“Jeder macht mal Fehler” – in der anspruchsvollen und präzise arbeitenden Medizintechnikbranche gilt diese Redewendung nicht. Fehler bei der Produktion von medizinischem Material beeinträchtigen im schlimmsten Fall die Patientensicherheit. Deshalb ist es essenziell, den Herstellungsprozess von empfindlichen Medizinprodukten wie Insulinpens genauestens zu überwachen – und schlechte Teile prompt und zuverlässig auszusortieren. Diese Aufgabe übernehmen hochsensible Sensoren, die mit einem umfassenden Überwachungssystem verbunden sind.
Diabetiker, die eine Insulintherapie brauchen, wissen sehr gut, dass die richtige Dosis entscheidend für den Behandlungserfolg ist. Große Dosierungsfehler können im schlimmsten Fall lebensbedrohlich sein und selbst kleine schädigen auf Dauer die Blutgefäße. Weltweit nutzen rund 425 Millionen Menschen regelmäßig Insulinpens – mit steigender Tendenz. Im Vergleich zu Spritzen profitieren sie damit von der einfachen und sicheren Handhabung und einem sanfteren Piekser. Was für die Patienten unkompliziert ist, ist in der Herstellung jedoch sehr komplex. So müssen rund ein Dutzend unterschiedliche Kunststoffteile und zwei Metallfedern optimal zusammenspielen. Zudem dürfen die verschiedenen Kunststoffbestandteile jeweils nur minimal von der Idealform abweichen. Eine weitere Herausforderung ist der Auslösemechanismus, der zusammen mit der Insulinkapsel bei jeder Benutzung präzise funktionieren muss.
Wie viele andere Medizinprodukte aus Kunststoff – etwa Pipettenspitzen, Spritzen und Kanülen – werden die Kunststoffteile des Insulinpens im Spritzgießverfahren hergestellt.
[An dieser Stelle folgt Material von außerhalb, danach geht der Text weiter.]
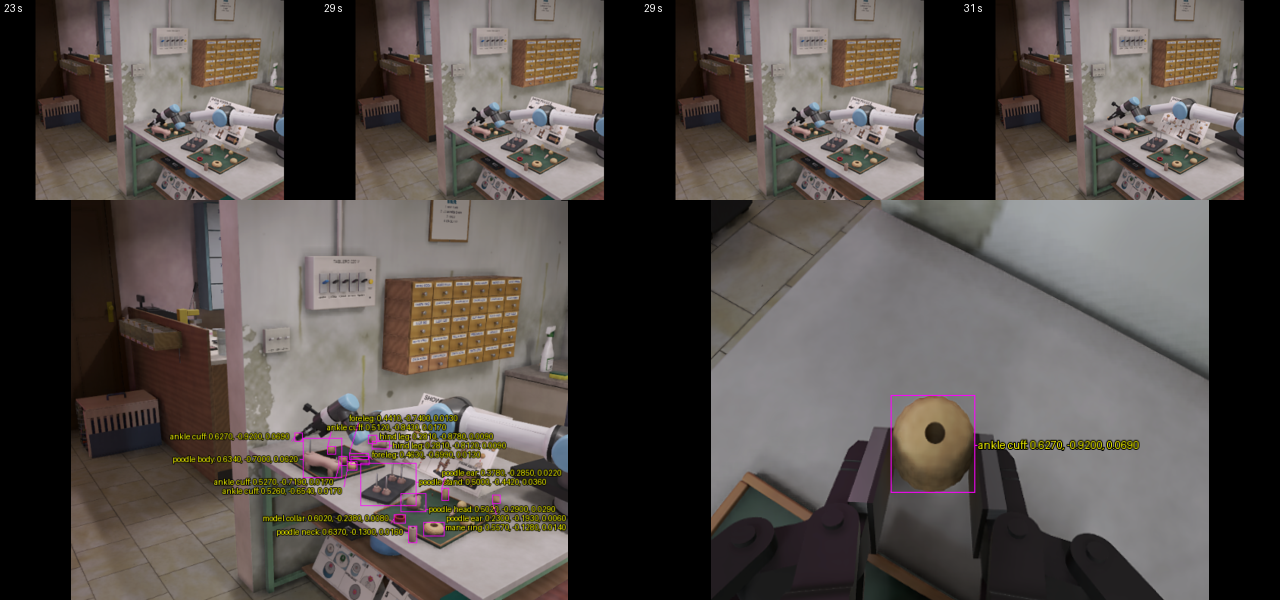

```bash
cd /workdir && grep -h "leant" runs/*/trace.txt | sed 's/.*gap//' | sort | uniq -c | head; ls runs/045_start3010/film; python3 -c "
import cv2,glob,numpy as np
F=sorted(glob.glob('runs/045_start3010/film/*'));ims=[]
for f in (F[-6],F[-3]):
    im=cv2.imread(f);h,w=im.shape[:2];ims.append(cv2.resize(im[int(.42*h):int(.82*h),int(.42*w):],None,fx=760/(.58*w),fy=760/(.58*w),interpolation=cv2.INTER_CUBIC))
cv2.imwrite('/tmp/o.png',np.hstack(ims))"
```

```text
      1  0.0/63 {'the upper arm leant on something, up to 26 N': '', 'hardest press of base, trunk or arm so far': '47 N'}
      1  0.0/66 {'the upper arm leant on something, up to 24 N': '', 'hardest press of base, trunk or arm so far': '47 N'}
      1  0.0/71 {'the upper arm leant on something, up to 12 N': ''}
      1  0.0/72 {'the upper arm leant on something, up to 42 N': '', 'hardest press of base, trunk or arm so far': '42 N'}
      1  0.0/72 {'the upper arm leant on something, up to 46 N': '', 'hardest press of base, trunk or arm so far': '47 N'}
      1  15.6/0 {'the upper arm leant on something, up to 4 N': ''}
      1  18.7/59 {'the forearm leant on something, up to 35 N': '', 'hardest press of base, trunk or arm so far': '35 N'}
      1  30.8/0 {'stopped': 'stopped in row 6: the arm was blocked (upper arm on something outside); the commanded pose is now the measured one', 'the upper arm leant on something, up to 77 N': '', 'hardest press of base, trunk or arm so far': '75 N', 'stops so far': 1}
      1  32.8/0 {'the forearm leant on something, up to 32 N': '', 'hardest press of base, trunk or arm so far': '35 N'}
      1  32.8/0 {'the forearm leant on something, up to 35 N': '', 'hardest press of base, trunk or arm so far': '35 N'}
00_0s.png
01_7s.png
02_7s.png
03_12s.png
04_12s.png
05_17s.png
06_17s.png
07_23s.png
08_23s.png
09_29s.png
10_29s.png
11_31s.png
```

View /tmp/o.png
Um den hohen Anforderungen an Genauigkeit und Qualität zu genügen, nutzen viele Hersteller dazu Sensoren sowie ein Prozessüberwachungssystem der Kistler Gruppe. Die beim Spritzgießen eingesetzten Sensoren sind Drucksensoren, das heißt, sie messen den Werkzeuginnendruck an definierten Prozessschritten, etwa wenn der verflüssigte Kunststoff in die Form eingespritzt oder wenn er komprimiert wird. Stimmt der dabei jeweils angewendete Druck mit den erwarteten Werten überein, so wird der Kunststoff korrekt ausgehärtet. Die Sensoren liefern alle Messwerte sofort an das Prozessüberwachungssystem, das diese automatisch mit den Sollwerten abgleicht. Damit kann das System verdächtige Druckabweichungen bereits während der Herstellung identifizieren. Erkennt es einen Fehler, der beispielsweise zu eingeschlossenen Luftbläschen oder Wölbungen des Kunststoffs führt, überträgt es ein NIO-Signal (Nicht in Ordnung) an die Maschine. Die Maschine sortiert die qualitativ minderwertigen Teile dann sofort aus.
Auch für die anschließende Montage der vielen Einzelteile zum voll funktionstüchtigen Insulinpen braucht man sensible Sensoren für Kraft und Drehmoment. Sie messen präzise die jeweilige Kraft, mit der ein Teil auf ein anderes aufgesetzt wird. Wie beim Spritzgießen werden die Daten sofort an das zugehörige Prozessüberwachungssystem weitergeleitet und mit den Sollwerten abgeglichen. Etwa um sicherzustellen, dass die Kappen des Pens richtig halten und einrasten. Oder um zu prüfen, ob die Feder des Auslösemechanismus richtig vorgespannt ist – damit später in der Anwendung die korrekte Dosis Insulin freigesetzt wird.
Die lückenlose Prozessüberwachung in der Spritzgießfertigung der Kunststoffteile sowie beim Zusammenfügen dieser Teile zu einer größeren Baugruppe oder dem Endprodukt sorgt dafür, dass sich Anwender hundertprozentig auf die Produkte verlassen können – ob bei der Insulinbehandlung, Infusion, Blutentnahme oder bei Labortests.